My Chinese name was made by my classmate at both the Sauder School of Business and the Tsinghua School of Economics and Management, Danna Zhu. She created it for me. It both sounds similar to my “preferred name” of Muskie when pronounced in Chinese and has carefully chosen characters, or so I was told.

Danna and others tried to teach me some Chinese before I went to China. I’d actually studied Japanese for years so knew hundreds of Chinese Characters but they have different pronunciations and different meanings in Chinese. I eventually studied Chinese both at Tsinghua and at a language school in Wu Dao Kou. I never was anywhere near fluent, but I got an A in the beginners class at university and I could order food and buy train tickets well enough.
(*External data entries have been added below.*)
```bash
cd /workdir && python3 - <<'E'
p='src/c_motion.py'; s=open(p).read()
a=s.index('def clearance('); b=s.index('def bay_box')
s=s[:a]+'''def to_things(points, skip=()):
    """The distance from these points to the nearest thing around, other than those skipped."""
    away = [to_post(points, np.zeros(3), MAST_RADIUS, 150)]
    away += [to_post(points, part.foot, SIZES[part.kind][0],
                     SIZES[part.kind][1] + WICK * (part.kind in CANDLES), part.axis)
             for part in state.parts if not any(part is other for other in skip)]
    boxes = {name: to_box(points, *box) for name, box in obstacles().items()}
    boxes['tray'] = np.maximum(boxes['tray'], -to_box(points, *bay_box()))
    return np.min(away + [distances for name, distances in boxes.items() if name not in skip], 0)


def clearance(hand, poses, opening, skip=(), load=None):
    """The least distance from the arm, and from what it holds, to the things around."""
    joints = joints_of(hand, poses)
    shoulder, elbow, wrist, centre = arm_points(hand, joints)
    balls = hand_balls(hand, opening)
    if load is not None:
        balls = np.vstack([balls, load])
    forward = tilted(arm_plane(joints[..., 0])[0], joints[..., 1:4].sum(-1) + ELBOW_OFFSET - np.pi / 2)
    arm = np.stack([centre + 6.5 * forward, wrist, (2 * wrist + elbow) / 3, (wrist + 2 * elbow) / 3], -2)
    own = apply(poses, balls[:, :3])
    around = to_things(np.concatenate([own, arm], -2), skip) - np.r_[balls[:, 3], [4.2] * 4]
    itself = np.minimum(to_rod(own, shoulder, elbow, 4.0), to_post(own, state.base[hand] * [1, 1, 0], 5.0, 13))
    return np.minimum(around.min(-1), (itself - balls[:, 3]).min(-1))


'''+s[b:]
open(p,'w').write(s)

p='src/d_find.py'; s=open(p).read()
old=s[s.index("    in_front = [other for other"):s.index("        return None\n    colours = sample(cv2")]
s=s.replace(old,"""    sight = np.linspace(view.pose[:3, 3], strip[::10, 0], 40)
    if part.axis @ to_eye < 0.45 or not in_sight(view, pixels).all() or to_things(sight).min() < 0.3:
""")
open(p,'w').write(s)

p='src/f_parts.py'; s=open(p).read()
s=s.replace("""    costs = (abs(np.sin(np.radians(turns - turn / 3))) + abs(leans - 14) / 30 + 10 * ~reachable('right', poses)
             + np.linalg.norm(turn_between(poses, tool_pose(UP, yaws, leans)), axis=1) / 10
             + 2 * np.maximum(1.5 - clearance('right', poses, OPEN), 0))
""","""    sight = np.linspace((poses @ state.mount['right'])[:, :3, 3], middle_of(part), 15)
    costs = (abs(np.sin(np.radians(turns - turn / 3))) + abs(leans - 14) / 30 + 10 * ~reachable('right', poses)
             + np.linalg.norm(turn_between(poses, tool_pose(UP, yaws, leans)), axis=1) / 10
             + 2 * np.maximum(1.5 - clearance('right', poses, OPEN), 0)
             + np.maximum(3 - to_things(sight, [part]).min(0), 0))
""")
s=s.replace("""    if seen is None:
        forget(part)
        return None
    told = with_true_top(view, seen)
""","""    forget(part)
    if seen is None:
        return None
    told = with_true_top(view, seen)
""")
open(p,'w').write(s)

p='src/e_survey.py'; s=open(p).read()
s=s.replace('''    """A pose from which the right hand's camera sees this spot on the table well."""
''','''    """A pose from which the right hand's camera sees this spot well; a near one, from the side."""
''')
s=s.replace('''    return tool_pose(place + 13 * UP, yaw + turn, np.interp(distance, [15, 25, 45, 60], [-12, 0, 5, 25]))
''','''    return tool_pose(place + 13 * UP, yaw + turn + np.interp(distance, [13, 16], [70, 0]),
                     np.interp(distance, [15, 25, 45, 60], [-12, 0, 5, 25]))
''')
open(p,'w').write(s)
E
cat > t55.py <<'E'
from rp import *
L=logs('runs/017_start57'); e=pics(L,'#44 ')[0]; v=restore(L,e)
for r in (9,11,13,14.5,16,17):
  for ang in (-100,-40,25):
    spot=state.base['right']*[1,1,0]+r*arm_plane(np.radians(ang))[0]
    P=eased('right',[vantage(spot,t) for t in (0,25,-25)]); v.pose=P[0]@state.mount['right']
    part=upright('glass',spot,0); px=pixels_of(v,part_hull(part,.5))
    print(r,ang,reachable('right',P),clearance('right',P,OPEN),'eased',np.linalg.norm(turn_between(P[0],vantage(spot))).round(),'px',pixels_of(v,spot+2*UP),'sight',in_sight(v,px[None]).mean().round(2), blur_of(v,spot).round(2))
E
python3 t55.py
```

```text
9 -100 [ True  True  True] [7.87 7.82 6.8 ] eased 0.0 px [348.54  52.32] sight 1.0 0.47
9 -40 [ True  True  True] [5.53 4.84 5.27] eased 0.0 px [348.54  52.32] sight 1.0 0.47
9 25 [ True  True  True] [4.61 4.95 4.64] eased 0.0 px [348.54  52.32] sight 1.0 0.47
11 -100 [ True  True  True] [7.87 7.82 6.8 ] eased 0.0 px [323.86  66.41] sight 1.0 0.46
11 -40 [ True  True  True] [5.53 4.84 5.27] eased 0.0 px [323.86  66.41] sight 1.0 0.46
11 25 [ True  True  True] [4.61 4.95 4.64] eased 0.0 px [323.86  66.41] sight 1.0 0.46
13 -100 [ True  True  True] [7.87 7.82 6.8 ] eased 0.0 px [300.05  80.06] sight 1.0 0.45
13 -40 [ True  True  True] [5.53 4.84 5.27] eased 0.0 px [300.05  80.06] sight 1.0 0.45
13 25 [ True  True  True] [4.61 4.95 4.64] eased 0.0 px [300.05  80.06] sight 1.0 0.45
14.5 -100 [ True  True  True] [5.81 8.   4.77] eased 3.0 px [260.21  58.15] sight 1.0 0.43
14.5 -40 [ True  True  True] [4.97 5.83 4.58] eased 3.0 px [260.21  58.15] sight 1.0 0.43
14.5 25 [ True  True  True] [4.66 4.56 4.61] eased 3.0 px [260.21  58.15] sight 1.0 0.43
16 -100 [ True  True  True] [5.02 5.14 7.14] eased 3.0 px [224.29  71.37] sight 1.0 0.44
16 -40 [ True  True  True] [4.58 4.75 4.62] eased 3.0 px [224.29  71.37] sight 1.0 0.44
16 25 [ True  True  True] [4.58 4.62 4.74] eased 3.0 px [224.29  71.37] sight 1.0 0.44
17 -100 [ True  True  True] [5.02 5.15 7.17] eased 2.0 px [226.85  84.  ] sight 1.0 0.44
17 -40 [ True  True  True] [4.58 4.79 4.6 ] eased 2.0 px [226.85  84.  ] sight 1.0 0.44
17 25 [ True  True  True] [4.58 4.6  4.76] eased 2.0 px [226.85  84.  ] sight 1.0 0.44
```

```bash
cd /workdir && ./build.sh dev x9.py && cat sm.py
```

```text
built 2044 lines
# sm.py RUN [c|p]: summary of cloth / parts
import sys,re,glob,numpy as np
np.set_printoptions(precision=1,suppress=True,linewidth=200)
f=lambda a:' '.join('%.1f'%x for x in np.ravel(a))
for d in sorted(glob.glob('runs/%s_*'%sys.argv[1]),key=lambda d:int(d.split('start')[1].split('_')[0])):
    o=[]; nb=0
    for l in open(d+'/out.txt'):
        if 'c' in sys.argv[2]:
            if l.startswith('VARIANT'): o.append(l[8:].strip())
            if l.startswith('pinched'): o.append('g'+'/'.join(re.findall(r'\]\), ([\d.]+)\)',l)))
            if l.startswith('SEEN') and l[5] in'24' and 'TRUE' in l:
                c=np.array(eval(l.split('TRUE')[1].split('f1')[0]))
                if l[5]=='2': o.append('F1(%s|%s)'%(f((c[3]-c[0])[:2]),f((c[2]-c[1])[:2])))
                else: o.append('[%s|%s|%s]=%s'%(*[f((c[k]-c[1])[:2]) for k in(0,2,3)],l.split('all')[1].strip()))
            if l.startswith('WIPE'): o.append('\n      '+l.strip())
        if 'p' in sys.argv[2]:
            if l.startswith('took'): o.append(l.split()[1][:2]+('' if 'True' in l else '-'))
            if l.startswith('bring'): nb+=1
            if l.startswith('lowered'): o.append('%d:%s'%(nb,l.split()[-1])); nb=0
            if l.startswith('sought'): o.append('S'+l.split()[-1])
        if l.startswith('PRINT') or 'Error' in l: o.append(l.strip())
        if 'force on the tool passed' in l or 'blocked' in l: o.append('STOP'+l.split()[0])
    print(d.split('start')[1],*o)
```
When I bought my return ticket from Nanjing to Beijing during Chinese New Year everyone in line behind me was impressed. I had carefully rehearsed what I was going to say before hand. I was travelling alone. A classmate from Sauder (Chi Wei) had warned me against travelling alone in China…

The reason for finally writing this post? Like I said someone from China wrote me about venture capital. They wrote in English and I replied in English, but I occasionally know enough Chinese to impress someone. And just by using a tiny bit of online Chinese slang to end my email was all it took… I’ve actually studied Japanese and French for years whereas I studied Chinese for months, but I rarely impress anyone with my French or Japanese. But the reason I finally decided to post my Chinese name, was I had to try and explain it in English.

MailSmith can not handle Chinese characters. That is my preferred email reader, but if I want to send or receive email with Chinese characters I use another program and another email address. But I also wanted to sign my name in Chinese. The pinyin without any numbers or accents is Ma Shi Qi. The ‘qi’ is pronounced more like ‘chi’ with a little ‘t’ at the front hence the use of ‘q’ to designate it in English. Chinese also has a ‘ch’ sound among other consonants they try to represent with the 26 letters found in English. The “chi” in China is not how my name is pronounced.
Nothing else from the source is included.